The present invention may be applied to a system composed of a plurality of devices or an apparatus composed of one device. Further, it goes without saying that the present invention can be applied to the case where it is achieved by supplying a program to a system or an apparatus.

[0058]

As described above, according to the present invention, the storage means for estimating the appearance probability of the pixel to be coded is divided according to the phase of the reference pixel with respect to the reference pixel, and one of the stored contents is read. By allowing the other stored content to be updated during the period, the learning effect is enhanced, the compression rate is improved, and high-speed processing is possible.

Further, it is not necessary to temporarily store the input image data in order to synchronize the image data input unit and the encoding unit, and the image memory provided in the apparatus is not necessarily required, which is cost effective. It is possible to realize an advantageous configuration.

[0060]

[Brief description of drawings]

FIG. 1 is a block diagram showing a configuration example of an encoding device according to an embodiment of the present invention.

FIG. 2 is a timing chart of encoding processing in the encoding device of the present embodiment.

FIG. 3 is a block diagram showing a configuration example of a conventional encoding device that performs arithmetic encoding.

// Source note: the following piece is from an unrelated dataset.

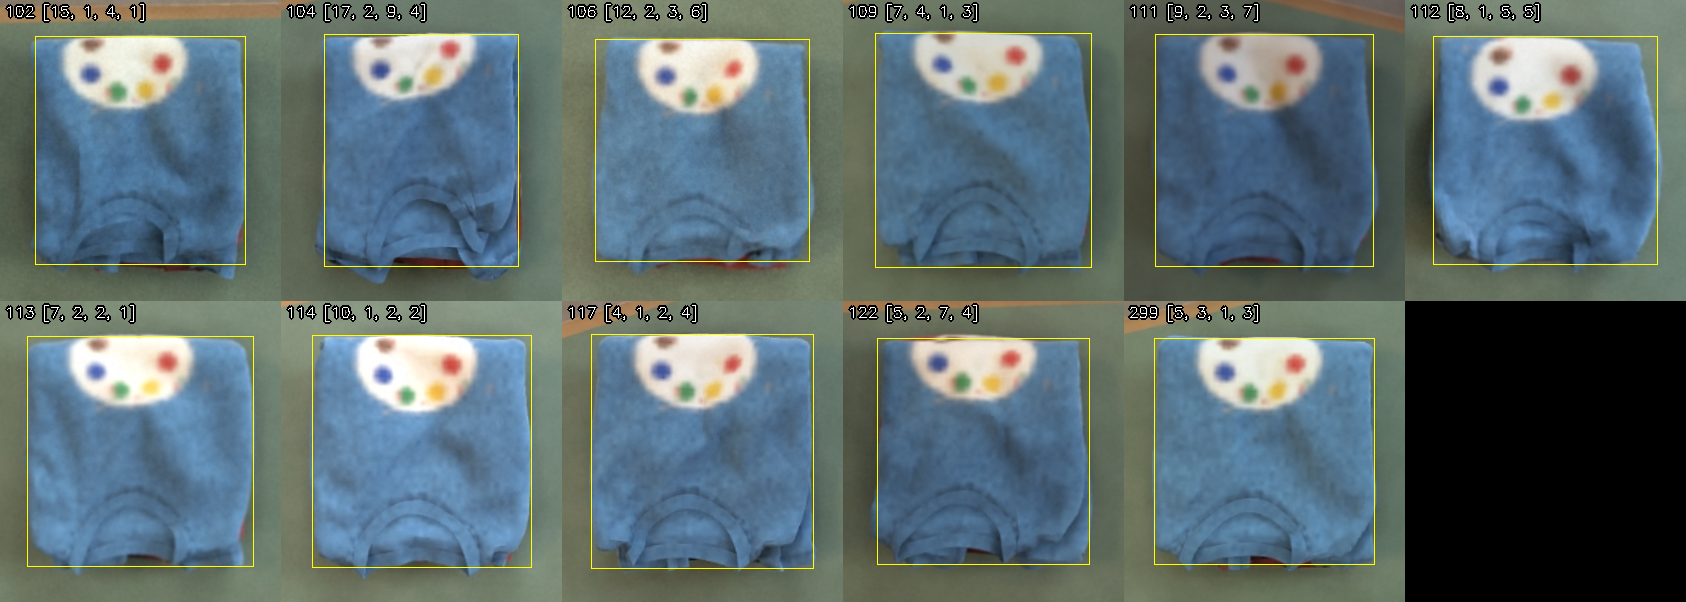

FIG. 4 is a diagram showing a positional relationship between an encoding target pixel and a reference pixel in a conventional encoding device.

FIG. 5 is a block diagram showing another configuration example of the encoding device according to the present embodiment.

[Explanation of symbols]

 1 Address Storage Unit A 2 Address Storage Unit B 3 Arithmetic Coding Unit 4 Selector 13,109 Scanner 14,111 Address Conversion Unit 110 Image Memory

Claims (11)

[Claims] 1. A plurality of estimating means for estimating an appearance probability of a pixel to be encoded, a selecting means for selecting one of the plurality of estimating means, and an appearance probability by the selected estimating means. An encoding device, comprising: an encoding unit that performs arithmetic encoding, wherein the plurality of estimating units update their estimation contents independently of each other. 2. The encoding apparatus according to claim 1, wherein the plurality of estimation means update the appearance probability of the encoding target pixel according to the encoded reference pixel. 3. The encoding apparatus according to claim 2, wherein the plurality of estimating units are memories and store the appearance probability for each symbol of the encoding target pixel. 4. The encoding apparatus according to claim 1, wherein the plurality of estimating units are classified according to phase information of an encoding target pixel with respect to the reference pixel. 5. The encoding device according to claim 1, wherein the plurality of estimating means are updated at a predetermined cycle. 6. The encoding apparatus according to claim 1, wherein the plurality of estimation units are updated when the encoding efficiency of the encoding unit decreases. 7. Based on a plurality of estimation steps for estimating the appearance probability of a pixel to be coded, a selection step for selecting one of the plurality of estimation steps, and an appearance probability by the selected estimation step. An encoding method for performing arithmetic encoding, wherein the estimation contents of the plurality of estimation steps are independently updated. 8. The encoding method according to claim 7, wherein in the plurality of estimation steps, the appearance probability of the encoding target pixel is updated according to the encoded reference pixel. 9. The encoding method according to claim 7, wherein the plurality of estimation steps are classified according to phase information of an encoding target pixel with respect to the reference pixel. 10. The encoding method according to claim 7, wherein the plurality of estimation steps are updated at a predetermined cycle. 11. The encoding method according to claim 7, wherein the plurality of estimation steps are updated when the encoding efficiency in the encoding step decreases.